Accommodation

Dormitory or shared apartment?! Downtown or suburbs?! What is the easiest way of finding affordable housing? International students will find answers to these questions as well as useful advice on all issues related to apartment-hunting in Cologne and Gummersbach on our Accommodation webpage.

Boasting a population of slightly more than one million, Cologne is Germany’s fourth-largest metropolis – a highly attractive one on top of that. The increasing influx of people can make the search for adequate accommodation quite difficult. Oftentimes dozens of apartment hunters compete for a single apartment. That is why the International Office strongly recommends that you start looking for a place to live as soon as possible. Doing so will enable you to find an apartment in good time before your arrival so that you can dedicate your first days in Cologne to more important things.

The fierce competition on the housing market has resulted in above-market rents – particularly in proximity of the city center. We therefore encourage you to be flexible: Try to look for apartments outside the center, as you will encounter less competition and lower rents. In light of the relatively central location and great public-transportation accessibility, you can easily reach both TH Köln campuses at Cologne Südstadt and Cologne Deutz from any district in Cologne. Our Cologne City Portrait gives you a first glimpse of Cologne’s nine city districts. Visiting the website of the Cologne Transportation Authority (KVB) will allow you to estimate how fast you can reach your campus from the individual districts.

Student dormitories

Cologne’s most convenient and economical housing option is oftentimes a student dormitory. Kölner Studentenwerk operates 86 student dorms offering roughly 4,700 rooms. Please be aware that TH Köln does not allocate the rooms in these dorms. In order to be allocated a room, please apply online on the website of Kölner Studierendenwerk by clicking on ‘habitation’. Most dorms have rooms in shared apartments, commonly known as ‘Wohngemeinschaften’ in German. Moreover, students can choose between single bedrooms with shared kitchen and bathroom, apartments, family apartments for students with children as well as rooms for handicapped students.

The seemingly large number of dorm rooms is misleading: As the dormitories are open to the roughly 80,000 students enrolled at all Cologne’s universities, they are in extremely high demand. Make sure to apply for a dorm room at Kölner Studierendenwerk as early as possible. Flexibility is key: The more dorms you indicate in your online application, the higher your chances for getting a room.

Private dormitories also offer a multitude of housing options for students. Among them are for instance SMARTments Köln, Schmittmann-Kolleg, or Wohnheim der Evangelischen Studierendengemeinde Köln.

Private housing market

The private housing market offers a viable alternative to living in a student dorm. Due to relatively high rents and fierce competition in Cologne, many students opt to share apartments – and the rent – with other students. The most comfortable way of looking for shared or single apartments from abroad is the internet. A multitude of websites – such as www.wg-gesucht.de or www.wohngemeinschaft.de – list rooms and apartments to let. Kölner Studentenwerk can also provide you with assistance on the private housing market: On the website Mein Zuhause in Köln, citizens of Cologne rent their apartments and rooms to students without charging commission.

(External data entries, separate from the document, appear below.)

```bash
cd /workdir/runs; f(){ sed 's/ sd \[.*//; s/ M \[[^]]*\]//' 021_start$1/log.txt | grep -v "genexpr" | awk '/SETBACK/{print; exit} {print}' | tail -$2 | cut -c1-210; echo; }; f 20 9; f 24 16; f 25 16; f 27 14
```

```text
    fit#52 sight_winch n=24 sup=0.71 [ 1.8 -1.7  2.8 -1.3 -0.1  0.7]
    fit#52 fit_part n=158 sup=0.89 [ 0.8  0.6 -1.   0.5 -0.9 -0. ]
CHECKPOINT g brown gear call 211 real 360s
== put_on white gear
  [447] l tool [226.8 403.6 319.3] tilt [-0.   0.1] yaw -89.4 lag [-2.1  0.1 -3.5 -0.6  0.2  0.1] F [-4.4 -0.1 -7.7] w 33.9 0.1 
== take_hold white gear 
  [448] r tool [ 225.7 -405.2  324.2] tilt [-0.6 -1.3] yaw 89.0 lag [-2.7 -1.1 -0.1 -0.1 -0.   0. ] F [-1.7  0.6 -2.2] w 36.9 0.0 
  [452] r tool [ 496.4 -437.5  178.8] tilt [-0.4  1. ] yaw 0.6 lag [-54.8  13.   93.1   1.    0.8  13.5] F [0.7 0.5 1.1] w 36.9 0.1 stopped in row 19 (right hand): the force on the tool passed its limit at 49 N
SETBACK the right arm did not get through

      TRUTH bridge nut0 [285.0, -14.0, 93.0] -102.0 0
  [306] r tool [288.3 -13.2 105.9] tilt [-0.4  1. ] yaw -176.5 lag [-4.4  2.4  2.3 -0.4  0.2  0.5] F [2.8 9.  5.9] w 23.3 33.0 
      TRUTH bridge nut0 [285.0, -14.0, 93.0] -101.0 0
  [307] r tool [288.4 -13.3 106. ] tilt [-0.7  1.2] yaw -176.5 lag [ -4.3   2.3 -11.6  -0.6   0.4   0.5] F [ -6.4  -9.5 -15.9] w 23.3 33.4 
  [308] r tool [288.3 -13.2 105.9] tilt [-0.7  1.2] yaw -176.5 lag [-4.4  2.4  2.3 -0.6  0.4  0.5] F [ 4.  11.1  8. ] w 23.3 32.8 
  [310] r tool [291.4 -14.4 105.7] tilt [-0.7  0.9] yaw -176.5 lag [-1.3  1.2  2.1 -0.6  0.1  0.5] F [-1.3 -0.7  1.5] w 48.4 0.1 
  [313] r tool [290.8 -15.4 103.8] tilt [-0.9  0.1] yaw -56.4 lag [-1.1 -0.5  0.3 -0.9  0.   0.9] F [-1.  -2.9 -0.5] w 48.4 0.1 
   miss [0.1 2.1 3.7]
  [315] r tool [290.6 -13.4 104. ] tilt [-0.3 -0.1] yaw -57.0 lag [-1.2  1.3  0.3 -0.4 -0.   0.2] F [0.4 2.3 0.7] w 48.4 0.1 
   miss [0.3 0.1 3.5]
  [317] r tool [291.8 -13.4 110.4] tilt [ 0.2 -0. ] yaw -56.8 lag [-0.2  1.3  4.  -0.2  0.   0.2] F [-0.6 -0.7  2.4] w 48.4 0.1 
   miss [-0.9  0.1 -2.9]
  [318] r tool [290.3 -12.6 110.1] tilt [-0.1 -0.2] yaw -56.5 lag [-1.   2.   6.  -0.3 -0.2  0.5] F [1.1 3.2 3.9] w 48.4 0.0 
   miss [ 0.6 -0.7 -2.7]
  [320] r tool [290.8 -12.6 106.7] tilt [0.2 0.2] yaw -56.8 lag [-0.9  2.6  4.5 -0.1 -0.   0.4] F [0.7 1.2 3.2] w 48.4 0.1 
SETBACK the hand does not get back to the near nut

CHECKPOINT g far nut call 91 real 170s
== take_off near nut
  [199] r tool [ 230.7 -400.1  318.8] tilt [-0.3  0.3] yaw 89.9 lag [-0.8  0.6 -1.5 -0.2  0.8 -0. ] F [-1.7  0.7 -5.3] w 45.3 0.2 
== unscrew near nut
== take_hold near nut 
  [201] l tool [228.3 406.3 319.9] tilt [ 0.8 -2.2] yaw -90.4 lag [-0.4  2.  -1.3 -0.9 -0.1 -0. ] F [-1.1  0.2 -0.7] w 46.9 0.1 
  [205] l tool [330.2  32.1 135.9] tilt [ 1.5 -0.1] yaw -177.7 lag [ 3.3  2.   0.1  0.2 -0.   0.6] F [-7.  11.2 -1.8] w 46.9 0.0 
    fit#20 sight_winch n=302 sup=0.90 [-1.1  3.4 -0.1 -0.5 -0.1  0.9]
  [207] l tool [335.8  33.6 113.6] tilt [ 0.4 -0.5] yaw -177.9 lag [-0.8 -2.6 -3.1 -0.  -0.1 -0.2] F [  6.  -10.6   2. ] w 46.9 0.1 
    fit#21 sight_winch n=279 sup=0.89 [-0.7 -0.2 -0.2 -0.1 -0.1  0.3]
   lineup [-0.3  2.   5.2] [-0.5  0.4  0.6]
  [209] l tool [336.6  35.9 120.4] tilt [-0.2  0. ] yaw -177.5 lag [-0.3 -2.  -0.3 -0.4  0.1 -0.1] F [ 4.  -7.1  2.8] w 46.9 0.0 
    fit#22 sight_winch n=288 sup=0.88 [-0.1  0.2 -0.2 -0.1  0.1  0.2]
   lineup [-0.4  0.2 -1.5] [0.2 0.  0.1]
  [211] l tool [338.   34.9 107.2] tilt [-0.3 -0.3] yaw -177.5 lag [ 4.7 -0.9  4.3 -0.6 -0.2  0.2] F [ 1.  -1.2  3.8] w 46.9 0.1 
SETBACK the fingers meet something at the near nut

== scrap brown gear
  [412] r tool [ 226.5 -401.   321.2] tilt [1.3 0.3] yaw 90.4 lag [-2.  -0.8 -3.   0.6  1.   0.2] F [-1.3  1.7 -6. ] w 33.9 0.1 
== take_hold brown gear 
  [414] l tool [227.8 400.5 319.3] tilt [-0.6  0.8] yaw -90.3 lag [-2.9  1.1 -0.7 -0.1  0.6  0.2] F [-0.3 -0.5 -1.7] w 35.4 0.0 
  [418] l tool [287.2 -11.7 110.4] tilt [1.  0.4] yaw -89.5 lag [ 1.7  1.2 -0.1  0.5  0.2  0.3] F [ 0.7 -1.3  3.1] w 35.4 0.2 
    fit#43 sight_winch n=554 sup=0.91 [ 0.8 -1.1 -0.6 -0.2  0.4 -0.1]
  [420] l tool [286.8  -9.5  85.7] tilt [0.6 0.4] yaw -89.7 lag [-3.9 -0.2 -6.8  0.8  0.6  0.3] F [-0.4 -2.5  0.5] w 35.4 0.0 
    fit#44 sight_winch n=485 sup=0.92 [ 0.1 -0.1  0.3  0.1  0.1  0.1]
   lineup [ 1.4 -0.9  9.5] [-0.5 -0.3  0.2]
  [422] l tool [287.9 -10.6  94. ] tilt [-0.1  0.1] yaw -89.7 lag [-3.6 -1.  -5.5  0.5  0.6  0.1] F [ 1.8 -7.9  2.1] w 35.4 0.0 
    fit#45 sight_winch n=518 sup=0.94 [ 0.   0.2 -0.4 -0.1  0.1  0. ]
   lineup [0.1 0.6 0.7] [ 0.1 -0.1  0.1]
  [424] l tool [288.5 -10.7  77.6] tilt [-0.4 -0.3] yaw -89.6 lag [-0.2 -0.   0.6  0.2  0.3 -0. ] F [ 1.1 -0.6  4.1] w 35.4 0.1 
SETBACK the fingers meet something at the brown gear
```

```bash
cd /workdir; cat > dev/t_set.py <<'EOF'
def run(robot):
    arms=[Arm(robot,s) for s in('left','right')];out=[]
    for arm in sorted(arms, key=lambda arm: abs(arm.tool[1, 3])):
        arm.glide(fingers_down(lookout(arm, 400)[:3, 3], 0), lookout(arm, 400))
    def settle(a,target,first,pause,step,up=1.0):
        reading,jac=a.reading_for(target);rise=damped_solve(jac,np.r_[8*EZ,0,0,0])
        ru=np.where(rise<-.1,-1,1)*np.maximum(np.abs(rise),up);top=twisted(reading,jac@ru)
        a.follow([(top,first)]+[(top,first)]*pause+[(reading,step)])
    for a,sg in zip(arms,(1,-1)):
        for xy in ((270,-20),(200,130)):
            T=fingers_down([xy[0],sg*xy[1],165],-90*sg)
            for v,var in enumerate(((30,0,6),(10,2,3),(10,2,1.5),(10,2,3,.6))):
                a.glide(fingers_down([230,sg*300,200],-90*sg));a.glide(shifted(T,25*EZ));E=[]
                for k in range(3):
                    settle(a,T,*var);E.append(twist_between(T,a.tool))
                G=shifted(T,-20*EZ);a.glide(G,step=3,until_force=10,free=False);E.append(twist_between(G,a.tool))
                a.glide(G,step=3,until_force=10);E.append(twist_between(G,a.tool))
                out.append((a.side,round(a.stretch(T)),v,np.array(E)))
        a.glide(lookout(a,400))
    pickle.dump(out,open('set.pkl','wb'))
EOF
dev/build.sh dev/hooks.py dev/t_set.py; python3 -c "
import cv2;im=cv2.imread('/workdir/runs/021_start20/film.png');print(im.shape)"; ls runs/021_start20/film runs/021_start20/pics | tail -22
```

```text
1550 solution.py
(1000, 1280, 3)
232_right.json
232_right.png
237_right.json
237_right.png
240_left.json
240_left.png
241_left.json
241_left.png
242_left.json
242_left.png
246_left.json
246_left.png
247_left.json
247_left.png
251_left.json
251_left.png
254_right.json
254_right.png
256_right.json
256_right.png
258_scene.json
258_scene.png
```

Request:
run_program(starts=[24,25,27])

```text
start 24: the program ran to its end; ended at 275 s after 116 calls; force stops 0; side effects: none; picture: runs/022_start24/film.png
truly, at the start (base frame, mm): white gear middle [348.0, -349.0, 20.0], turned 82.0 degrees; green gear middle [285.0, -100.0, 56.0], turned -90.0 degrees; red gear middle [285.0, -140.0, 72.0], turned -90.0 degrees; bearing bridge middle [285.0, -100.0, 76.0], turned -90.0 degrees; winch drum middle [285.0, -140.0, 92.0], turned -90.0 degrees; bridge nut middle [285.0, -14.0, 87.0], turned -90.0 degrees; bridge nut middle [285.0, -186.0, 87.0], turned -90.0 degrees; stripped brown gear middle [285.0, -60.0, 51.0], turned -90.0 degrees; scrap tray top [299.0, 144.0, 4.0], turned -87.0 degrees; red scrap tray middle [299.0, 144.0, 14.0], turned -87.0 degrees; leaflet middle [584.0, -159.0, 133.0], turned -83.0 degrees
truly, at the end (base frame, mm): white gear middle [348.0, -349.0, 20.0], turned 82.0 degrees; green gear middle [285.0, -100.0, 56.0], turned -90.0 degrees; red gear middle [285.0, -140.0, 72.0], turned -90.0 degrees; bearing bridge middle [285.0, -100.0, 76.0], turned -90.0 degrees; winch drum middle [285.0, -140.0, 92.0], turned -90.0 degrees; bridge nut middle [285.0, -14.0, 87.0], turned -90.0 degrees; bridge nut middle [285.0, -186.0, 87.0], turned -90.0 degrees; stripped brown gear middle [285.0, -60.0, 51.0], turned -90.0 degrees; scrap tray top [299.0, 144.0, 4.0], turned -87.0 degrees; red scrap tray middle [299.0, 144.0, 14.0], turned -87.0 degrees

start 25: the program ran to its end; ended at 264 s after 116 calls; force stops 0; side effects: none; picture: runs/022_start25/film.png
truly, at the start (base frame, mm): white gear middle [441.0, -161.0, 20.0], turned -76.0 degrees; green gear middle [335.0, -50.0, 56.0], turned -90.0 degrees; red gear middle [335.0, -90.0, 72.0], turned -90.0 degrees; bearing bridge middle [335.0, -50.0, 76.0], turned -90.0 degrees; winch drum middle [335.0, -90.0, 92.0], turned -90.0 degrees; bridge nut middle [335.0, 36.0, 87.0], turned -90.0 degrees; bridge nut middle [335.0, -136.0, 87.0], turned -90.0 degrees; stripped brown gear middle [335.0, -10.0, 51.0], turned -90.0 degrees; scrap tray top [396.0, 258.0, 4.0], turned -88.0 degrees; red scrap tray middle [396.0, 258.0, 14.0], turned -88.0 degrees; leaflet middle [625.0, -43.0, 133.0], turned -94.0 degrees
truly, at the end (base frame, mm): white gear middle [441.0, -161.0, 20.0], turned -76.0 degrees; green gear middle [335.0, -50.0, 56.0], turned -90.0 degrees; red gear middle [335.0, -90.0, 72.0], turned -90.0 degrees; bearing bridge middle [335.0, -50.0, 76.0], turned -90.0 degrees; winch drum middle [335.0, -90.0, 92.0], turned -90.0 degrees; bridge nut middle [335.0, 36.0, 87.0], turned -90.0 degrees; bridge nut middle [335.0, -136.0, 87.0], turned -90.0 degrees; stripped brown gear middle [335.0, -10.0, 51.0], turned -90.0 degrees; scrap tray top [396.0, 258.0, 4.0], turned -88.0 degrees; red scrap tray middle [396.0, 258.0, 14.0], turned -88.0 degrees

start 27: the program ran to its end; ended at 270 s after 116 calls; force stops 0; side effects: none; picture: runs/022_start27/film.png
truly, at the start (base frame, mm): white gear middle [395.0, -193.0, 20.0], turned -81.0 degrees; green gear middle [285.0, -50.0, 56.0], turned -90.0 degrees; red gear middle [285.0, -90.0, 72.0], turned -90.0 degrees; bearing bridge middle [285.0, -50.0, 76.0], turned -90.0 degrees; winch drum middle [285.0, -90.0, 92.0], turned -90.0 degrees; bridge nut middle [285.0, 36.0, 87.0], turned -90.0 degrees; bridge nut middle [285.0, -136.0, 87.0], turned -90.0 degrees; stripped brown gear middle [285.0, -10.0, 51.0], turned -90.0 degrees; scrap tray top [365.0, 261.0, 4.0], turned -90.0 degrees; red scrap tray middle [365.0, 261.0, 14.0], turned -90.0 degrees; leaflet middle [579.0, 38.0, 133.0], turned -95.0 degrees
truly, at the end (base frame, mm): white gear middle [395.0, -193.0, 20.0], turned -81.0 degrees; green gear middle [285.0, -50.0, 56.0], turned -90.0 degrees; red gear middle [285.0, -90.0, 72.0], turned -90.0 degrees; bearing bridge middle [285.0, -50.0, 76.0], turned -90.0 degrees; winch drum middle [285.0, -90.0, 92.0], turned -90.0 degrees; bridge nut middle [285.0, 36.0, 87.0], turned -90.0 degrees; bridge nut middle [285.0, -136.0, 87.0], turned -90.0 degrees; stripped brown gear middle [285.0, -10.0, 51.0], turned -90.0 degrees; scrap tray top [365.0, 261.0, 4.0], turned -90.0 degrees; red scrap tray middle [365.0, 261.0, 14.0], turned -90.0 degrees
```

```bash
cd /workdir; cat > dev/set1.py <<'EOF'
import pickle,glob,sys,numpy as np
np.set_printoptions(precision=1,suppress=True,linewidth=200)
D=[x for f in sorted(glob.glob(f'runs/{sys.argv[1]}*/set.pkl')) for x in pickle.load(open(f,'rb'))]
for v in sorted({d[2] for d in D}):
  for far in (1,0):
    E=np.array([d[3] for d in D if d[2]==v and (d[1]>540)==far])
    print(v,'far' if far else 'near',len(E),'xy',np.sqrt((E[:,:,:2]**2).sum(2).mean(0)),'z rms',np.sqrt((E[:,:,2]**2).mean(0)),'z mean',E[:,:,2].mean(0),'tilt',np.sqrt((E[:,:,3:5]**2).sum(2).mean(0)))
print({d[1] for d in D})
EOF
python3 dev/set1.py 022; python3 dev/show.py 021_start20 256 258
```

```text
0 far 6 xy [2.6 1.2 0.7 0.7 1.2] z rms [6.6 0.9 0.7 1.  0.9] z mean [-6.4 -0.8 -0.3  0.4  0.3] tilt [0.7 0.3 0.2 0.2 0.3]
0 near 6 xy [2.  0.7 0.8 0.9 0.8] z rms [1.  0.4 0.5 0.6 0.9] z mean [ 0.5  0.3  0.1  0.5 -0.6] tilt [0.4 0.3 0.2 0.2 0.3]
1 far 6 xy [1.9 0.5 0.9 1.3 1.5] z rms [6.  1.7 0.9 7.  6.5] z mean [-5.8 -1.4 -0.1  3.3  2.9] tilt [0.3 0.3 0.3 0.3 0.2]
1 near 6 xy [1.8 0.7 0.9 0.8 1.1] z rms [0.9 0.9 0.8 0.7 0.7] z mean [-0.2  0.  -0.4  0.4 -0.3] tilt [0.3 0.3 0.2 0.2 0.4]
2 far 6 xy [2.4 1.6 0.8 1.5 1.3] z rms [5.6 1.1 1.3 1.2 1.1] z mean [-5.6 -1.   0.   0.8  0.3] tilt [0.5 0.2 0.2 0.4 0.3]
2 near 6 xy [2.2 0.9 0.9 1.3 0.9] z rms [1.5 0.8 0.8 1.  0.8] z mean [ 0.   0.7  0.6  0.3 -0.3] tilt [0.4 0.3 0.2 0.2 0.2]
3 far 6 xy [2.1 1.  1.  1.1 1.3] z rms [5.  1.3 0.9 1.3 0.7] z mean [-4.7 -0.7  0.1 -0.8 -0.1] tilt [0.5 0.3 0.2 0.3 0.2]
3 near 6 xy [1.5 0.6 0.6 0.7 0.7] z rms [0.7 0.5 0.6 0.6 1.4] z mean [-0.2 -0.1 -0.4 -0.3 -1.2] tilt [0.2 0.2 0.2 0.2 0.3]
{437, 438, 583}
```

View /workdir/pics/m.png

The International Office recommends all students to visit apartments in person. If you intend to rent an apartment offered on the private housing market, it will be worthwhile to arrive in Cologne prior to the beginning of the semester. Being in Cologne will allow you to search for apartments in the local newspapers – in particular the Kölner Stadtanzeiger and Kölnische Rundschau on Wednesdays and Saturdays – as well as on the university bulletin boards located in the cafeterias and in the headquarters of the Students’ Association.

Students with a strong sense of community may want to consider becoming involved in the project Wohnen für Hilfe: In this project, students lend a helping hand to people from different generations – such as senior citizens, families, single parents or handicapped persons – with everyday chores. In return, you are provided with rent-free accommodation and will solely have to pay utility costs. In order to be eligible for the program, you should have a good command of the German language and stay in Cologne for more than one year. Detailed information on the project is available in German on the Wohnen für Hilfe website.

Public broadcasting fee

Please take into account that in addition to regular costs of living, students are required to pay a public broadcasting fee (Rundfunkbeitrag) for the use of the German public television, radio and online services. Generally speaking, every household in Germany is required to pay this fee, international students included.  Detailed information on the public broadcasting fee is available in the download box.

Living in Gummersbach

Gummersbach – located approximately 50 kilometers east of Cologne – has a population of 54,000 and a much more relaxed housing market than Cologne. Kölner Studierendenwerk operates two student dorms with a total of 126 rooms in Gummersbach. As dorm rooms in Gummersbach tend to be in high demand as well, it is advisable to apply for the much-coveted rooms on the website of Kölner Studierendenwerk well in advance.